Volume 9, Number 1, February 2018, pages 1-6

Are Measures of Left Ventricular Longitudinal Shortening Affected by Left Atrial Enlargement?

Angel Lopez-Candalesa, e, Dagmar F. Hernandez-Suarezb, Francisco Lopez Menendezc

aCardiovascular Medicine Division, School of Medicine, University of Puerto Rico, San Juan, Puerto Rico
bSchool of Medicine, University of Puerto Rico, San Juan, Puerto Rico
cDivision of Cardiovascular Health and Disease, University of Cincinnati College of Medicine, Cincinnati, OH, USA
eCorresponding Author: Angel Lopez-Candales, Cardiovascular Medicine Division, School of Medicine, University of Puerto Rico, Medical Sciences Building, PO Box 365067, San Juan, 00936-5067, Puerto Rico

Manuscript submitted November 20, 2017, accepted November 30, 2017
Short title: Systolic Left Atrio-Ventricular Coupling


Background: Even though left atrial (LA) size and function are intimately related to left ventricular (LV) diastolic dysfunction, the role of LA with regard to LV systolic function is less clear.

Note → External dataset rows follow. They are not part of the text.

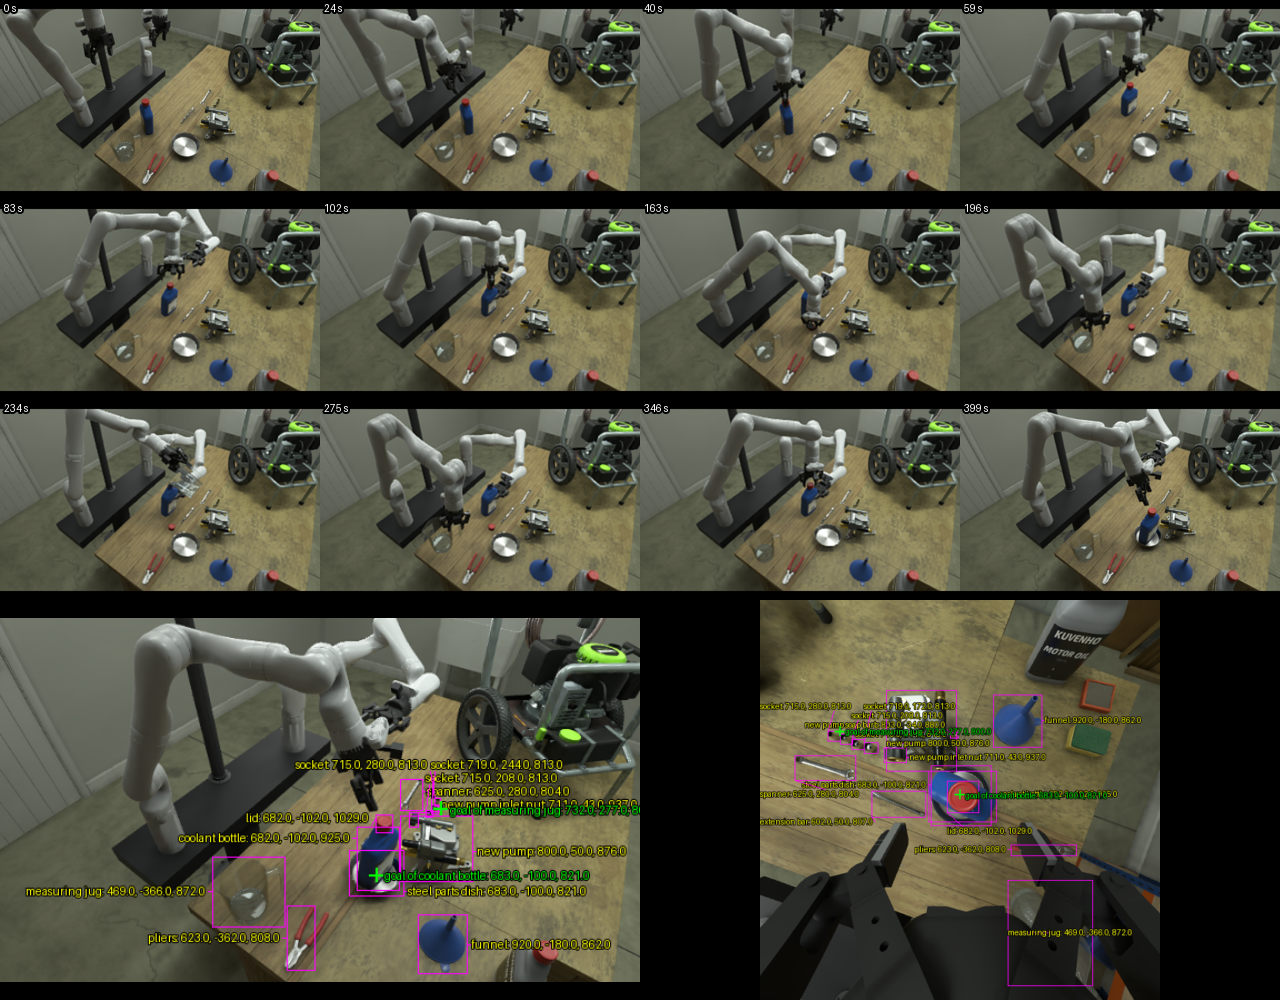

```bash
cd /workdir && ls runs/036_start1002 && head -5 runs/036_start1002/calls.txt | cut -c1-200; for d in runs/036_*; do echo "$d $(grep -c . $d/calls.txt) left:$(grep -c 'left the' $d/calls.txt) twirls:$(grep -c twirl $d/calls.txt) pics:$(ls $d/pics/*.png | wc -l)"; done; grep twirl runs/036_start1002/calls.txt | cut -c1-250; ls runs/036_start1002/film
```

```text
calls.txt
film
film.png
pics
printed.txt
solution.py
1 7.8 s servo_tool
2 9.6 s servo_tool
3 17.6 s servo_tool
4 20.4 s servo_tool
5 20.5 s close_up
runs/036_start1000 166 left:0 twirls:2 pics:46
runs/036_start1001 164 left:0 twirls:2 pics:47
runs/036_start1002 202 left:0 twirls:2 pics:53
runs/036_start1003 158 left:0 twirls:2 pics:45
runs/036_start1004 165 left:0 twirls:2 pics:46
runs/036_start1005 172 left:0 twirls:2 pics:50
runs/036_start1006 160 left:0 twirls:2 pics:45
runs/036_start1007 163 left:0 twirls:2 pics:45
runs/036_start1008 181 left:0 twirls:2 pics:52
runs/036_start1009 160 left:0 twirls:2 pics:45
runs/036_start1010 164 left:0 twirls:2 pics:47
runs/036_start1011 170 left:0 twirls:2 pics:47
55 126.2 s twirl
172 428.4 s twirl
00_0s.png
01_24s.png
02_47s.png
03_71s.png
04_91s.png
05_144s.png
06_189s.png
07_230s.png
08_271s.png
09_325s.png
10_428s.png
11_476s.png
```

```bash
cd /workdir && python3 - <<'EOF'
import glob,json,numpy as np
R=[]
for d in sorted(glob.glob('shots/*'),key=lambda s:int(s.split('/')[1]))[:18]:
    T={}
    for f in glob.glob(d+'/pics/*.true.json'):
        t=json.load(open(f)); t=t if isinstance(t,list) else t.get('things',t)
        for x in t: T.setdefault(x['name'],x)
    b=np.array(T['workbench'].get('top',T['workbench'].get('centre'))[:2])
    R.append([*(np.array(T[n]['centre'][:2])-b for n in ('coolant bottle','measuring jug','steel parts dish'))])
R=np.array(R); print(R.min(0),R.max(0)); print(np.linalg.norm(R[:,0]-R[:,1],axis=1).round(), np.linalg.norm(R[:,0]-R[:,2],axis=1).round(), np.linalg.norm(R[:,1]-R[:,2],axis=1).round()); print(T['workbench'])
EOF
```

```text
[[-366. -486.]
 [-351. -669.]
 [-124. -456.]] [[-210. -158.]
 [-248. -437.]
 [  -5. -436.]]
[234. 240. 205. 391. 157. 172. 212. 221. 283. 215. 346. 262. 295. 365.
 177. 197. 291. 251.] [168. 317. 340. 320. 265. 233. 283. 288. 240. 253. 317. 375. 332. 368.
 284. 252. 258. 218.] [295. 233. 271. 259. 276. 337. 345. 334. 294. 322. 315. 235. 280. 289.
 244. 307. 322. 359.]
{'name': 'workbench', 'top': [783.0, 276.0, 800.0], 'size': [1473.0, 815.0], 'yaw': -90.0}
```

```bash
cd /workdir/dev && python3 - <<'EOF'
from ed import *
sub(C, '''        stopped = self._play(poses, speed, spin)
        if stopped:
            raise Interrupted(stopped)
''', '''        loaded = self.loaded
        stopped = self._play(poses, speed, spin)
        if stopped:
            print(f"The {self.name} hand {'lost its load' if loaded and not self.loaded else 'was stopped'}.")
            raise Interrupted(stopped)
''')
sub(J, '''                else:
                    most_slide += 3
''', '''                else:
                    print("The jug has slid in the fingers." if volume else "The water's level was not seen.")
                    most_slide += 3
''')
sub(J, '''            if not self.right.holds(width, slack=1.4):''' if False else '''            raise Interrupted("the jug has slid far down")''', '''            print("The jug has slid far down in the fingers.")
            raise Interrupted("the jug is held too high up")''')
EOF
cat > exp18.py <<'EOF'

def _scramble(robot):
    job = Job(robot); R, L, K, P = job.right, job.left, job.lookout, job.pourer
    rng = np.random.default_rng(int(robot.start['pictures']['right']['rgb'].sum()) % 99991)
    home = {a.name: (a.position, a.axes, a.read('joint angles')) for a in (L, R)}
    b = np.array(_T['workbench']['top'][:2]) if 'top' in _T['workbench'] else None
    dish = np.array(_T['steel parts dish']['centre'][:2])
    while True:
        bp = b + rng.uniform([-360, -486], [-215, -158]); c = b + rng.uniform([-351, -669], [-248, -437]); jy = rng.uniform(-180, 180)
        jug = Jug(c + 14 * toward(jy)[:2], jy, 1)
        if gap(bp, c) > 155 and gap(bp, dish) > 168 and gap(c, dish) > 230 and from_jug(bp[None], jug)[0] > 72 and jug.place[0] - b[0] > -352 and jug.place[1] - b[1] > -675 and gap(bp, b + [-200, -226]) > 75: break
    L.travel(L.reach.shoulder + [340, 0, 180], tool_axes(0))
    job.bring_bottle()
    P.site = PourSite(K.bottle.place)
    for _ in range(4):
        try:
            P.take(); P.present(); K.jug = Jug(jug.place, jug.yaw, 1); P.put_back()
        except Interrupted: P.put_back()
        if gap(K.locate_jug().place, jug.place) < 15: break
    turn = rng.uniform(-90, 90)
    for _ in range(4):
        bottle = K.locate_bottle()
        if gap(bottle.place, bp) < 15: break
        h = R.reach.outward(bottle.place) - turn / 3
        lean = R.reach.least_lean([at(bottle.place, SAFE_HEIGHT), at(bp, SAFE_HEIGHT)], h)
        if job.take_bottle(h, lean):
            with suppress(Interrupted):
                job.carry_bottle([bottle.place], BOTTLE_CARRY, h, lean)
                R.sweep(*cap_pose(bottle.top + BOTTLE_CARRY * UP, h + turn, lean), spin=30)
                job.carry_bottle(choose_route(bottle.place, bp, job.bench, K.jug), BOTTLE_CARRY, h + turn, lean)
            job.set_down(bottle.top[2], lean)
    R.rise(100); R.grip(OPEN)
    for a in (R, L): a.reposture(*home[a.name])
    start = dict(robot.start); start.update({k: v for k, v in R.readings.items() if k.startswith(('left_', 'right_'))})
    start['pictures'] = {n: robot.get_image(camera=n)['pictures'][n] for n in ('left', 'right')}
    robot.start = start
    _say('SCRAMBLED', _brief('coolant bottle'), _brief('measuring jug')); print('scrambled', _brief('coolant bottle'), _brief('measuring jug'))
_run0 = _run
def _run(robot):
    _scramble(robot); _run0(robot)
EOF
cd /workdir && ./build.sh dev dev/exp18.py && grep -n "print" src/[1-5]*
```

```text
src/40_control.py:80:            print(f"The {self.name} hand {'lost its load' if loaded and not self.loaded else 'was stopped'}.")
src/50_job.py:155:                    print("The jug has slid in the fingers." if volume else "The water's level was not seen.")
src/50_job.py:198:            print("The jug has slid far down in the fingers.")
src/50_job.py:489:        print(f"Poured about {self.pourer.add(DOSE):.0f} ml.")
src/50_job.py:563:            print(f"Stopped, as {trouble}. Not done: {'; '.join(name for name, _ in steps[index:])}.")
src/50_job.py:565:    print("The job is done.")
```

Consequently, we examined the potential association that might exist between measures of longitudinal LV systolic shortening and LA dilation using LA volume index (LAVI).

Methods: In this retrospective analysis, data from 75 echocardiograms (mean age 53 ± 14; range 24 - 89 years; mean body surface area (BSA) 2.0 ± 0.3) were analyzed.

Results: Peak global longitudinal (PGLS) correlated best with LV mass index (LVMI) followed by mitral annular systolic excursion (MAPSE), and age. Similar results were obtained when analyzing the best variables that correlated with LAVI. Finally, MAPSE correlated best with PGLS, then with MA tissue Doppler systolic velocity, BSA, and LAVI in that order. All patients had normal LV ejection fraction (LVEF) and normal sinus rhythm when studied.

Conclusions: LAVI does not directly affect LV systolic function and longitudinal measures of LV shortening are mainly dependent on LV mass. Additional studies are now required to determine how these associations vary when different degrees of LV dilatation and systolic dysfunction are included in the analysis.

Keywords: Automated functional imaging; Left ventricular function; Left atrial enlargement; Left ventricular mass; Left ventricular hypertrophy; Strain imaging


The left atrium (LA) not only modulates left ventricular (LV) filling but also cardiovascular performance [1]. Emerging data have clearly depicted the overall contribution of LA performance in predicting adverse cardiovascular events in patients with atrial fibrillation, cardiomyopathy, ischemic heart disease, valvulopathy as well as the general population [2]. Of particular relevance to our study is the considerable evidence supporting the role that an increased LA volume index (LAVI) has in predicting the development of new heart failure irrespective of left ventricular (LV) systolic function [3, 4].

Furthermore, not only LA dimension is a recognized predictor of mortality and heart failure hospitalization after adjusting for LV ejection fraction (LVEF) and New York Heart Association functional class in the SOLVD (Studies of Left Ventricular Dysfunction) trials [5], but also LA area was a powerful predictor of death or hospitalization for heart failure independent of age, New York Heart Association functional class, LVEF, and restrictive filling pattern in the MeRGE (Meta-Analysis Research Group in Echocardiography) meta-analysis [6].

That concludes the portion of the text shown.